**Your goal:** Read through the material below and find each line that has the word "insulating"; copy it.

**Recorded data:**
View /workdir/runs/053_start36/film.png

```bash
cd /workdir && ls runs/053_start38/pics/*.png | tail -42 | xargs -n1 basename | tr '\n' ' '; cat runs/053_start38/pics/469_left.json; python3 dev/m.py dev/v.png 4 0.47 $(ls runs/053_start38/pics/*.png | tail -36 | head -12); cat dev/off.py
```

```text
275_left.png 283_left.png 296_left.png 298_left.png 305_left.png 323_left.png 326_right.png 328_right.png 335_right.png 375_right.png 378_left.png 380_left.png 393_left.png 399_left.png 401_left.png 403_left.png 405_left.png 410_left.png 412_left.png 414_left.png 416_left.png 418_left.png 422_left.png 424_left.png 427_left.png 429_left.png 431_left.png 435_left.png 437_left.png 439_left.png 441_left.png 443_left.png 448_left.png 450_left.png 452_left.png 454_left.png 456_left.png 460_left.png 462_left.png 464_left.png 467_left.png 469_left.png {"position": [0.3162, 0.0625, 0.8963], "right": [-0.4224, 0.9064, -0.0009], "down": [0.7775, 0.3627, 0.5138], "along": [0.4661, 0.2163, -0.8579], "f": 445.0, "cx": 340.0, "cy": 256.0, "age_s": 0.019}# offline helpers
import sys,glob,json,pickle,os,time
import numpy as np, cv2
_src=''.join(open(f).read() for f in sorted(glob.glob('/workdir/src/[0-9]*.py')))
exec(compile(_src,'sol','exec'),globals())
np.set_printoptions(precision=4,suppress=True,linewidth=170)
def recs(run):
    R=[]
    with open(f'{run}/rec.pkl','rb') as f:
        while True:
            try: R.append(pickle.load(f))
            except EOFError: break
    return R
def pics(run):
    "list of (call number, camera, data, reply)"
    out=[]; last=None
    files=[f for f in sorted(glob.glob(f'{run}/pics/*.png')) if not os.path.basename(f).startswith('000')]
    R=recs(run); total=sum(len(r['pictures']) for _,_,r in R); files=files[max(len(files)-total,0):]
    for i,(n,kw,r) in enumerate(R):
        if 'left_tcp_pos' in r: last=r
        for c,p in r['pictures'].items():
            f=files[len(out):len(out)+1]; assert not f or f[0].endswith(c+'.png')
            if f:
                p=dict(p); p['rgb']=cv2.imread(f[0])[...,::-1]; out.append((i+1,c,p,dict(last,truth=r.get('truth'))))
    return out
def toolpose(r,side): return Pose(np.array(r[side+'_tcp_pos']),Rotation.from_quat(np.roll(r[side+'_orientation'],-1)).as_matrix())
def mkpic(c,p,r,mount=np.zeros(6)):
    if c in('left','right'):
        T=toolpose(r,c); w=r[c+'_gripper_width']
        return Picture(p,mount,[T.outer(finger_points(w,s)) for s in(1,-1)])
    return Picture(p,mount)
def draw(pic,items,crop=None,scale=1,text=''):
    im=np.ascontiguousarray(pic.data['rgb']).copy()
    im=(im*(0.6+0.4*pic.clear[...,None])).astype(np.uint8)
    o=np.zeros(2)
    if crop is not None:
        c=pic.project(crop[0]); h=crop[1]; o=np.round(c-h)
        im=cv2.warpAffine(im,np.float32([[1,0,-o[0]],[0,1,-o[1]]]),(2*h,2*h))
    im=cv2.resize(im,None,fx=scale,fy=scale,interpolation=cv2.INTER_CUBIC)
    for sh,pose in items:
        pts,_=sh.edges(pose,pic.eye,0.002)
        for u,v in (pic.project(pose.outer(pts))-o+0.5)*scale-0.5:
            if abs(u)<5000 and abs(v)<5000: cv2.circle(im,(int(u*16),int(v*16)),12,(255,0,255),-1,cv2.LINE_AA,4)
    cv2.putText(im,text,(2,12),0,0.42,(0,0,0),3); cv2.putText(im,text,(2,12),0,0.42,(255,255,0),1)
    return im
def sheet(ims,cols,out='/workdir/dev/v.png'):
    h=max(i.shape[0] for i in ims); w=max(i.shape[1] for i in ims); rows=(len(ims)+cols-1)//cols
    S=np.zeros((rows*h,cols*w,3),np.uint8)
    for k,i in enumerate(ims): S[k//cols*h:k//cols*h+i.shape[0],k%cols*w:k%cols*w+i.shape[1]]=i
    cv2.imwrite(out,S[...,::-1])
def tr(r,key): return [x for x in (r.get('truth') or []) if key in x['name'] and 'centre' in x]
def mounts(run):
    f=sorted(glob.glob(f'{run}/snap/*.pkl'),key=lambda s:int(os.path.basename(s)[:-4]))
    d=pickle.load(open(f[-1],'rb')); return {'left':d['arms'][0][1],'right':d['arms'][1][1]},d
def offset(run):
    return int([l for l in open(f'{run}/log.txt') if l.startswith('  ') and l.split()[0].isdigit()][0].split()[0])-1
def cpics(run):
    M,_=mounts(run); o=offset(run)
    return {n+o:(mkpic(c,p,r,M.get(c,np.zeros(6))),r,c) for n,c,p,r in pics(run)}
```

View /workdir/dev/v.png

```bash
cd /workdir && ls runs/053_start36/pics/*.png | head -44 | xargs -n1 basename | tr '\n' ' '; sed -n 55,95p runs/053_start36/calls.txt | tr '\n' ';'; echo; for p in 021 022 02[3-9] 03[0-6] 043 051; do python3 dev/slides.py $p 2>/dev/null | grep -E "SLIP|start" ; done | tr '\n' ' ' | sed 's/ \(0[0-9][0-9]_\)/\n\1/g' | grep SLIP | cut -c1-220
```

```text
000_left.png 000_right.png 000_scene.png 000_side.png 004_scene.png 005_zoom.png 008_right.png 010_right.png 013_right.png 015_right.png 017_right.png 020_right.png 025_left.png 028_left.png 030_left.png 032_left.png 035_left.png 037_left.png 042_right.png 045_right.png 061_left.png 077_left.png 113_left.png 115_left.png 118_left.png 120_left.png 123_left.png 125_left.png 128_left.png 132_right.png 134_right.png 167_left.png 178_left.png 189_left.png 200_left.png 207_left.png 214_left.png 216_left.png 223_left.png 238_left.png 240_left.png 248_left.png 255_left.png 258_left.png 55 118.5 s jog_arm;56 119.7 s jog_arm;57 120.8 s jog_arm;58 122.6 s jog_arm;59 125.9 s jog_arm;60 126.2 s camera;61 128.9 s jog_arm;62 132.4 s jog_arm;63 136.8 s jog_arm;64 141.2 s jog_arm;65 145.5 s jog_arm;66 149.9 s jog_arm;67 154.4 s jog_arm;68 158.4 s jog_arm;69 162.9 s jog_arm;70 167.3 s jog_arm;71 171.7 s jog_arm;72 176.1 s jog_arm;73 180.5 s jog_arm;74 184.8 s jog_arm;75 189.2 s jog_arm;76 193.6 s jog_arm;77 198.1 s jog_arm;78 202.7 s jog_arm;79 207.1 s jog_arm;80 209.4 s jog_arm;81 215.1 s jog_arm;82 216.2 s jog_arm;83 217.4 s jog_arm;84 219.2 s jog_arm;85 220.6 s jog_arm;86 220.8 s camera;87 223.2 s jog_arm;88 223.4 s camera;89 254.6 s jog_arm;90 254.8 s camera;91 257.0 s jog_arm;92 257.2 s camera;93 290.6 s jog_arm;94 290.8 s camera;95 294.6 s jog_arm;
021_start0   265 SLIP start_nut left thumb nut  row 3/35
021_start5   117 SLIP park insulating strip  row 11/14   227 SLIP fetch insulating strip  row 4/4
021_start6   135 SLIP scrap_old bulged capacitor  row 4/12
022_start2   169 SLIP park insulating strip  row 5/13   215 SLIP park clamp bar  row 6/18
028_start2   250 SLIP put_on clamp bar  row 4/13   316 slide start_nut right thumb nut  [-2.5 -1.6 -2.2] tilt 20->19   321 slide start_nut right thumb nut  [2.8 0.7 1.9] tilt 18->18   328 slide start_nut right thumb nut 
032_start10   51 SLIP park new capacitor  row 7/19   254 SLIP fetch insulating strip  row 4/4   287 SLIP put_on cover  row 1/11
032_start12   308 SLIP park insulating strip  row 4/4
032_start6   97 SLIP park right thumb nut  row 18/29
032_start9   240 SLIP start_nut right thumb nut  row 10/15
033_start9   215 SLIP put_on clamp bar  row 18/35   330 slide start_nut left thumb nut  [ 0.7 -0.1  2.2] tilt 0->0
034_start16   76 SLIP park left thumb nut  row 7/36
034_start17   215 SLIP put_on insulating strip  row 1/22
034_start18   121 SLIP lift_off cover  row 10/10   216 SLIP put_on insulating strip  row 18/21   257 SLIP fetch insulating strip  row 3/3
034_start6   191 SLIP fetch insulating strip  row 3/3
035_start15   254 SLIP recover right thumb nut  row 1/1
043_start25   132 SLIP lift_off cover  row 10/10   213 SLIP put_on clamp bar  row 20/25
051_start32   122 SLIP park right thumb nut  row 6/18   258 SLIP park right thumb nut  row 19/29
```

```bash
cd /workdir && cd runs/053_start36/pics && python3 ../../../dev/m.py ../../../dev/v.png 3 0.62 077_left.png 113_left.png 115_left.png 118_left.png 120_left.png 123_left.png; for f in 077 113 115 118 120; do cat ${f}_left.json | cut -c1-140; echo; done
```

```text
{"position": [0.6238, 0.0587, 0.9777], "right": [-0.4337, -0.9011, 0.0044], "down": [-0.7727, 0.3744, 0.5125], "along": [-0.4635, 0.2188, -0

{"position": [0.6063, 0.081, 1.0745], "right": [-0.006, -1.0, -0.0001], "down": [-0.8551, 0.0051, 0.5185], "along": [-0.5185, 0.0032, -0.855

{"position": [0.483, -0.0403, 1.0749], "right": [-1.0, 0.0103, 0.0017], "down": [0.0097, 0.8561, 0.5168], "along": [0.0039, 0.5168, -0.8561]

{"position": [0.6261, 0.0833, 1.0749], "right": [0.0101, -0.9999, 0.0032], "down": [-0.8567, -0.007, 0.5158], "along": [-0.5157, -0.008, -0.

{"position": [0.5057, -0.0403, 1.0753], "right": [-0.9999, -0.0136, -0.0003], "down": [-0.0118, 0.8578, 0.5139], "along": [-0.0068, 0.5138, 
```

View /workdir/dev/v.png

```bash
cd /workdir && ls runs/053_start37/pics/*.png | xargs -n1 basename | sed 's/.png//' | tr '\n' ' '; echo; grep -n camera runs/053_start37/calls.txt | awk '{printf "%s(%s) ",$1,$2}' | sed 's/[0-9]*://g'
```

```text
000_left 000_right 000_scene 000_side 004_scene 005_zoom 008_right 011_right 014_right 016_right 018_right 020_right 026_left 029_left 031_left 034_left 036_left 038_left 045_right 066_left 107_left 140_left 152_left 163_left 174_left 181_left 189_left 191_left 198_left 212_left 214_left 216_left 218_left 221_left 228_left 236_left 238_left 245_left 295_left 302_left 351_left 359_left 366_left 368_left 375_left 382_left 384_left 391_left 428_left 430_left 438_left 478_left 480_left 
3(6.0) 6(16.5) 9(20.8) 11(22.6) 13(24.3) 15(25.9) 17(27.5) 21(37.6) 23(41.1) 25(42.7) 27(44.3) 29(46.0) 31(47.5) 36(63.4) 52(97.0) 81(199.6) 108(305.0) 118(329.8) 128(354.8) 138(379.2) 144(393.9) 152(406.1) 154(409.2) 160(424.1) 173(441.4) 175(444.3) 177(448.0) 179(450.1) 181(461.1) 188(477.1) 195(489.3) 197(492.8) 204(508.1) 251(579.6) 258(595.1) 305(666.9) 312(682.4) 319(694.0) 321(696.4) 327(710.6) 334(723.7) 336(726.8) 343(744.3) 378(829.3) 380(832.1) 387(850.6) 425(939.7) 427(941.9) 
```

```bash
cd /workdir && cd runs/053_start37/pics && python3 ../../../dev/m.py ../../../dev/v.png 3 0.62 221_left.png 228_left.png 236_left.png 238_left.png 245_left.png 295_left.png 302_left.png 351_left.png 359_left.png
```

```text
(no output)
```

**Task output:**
021_start5   117 SLIP park insulating strip  row 11/14   227 SLIP fetch insulating strip  row 4/4
022_start2   169 SLIP park insulating strip  row 5/13   215 SLIP park clamp bar  row 6/18
032_start10   51 SLIP park new capacitor  row 7/19   254 SLIP fetch insulating strip  row 4/4   287 SLIP put_on cover  row 1/11
032_start12   308 SLIP park insulating strip  row 4/4
034_start17   215 SLIP put_on insulating strip  row 1/22
034_start18   121 SLIP lift_off cover  row 10/10   216 SLIP put_on insulating strip  row 18/21   257 SLIP fetch insulating strip  row 3/3
034_start6   191 SLIP fetch insulating strip  row 3/3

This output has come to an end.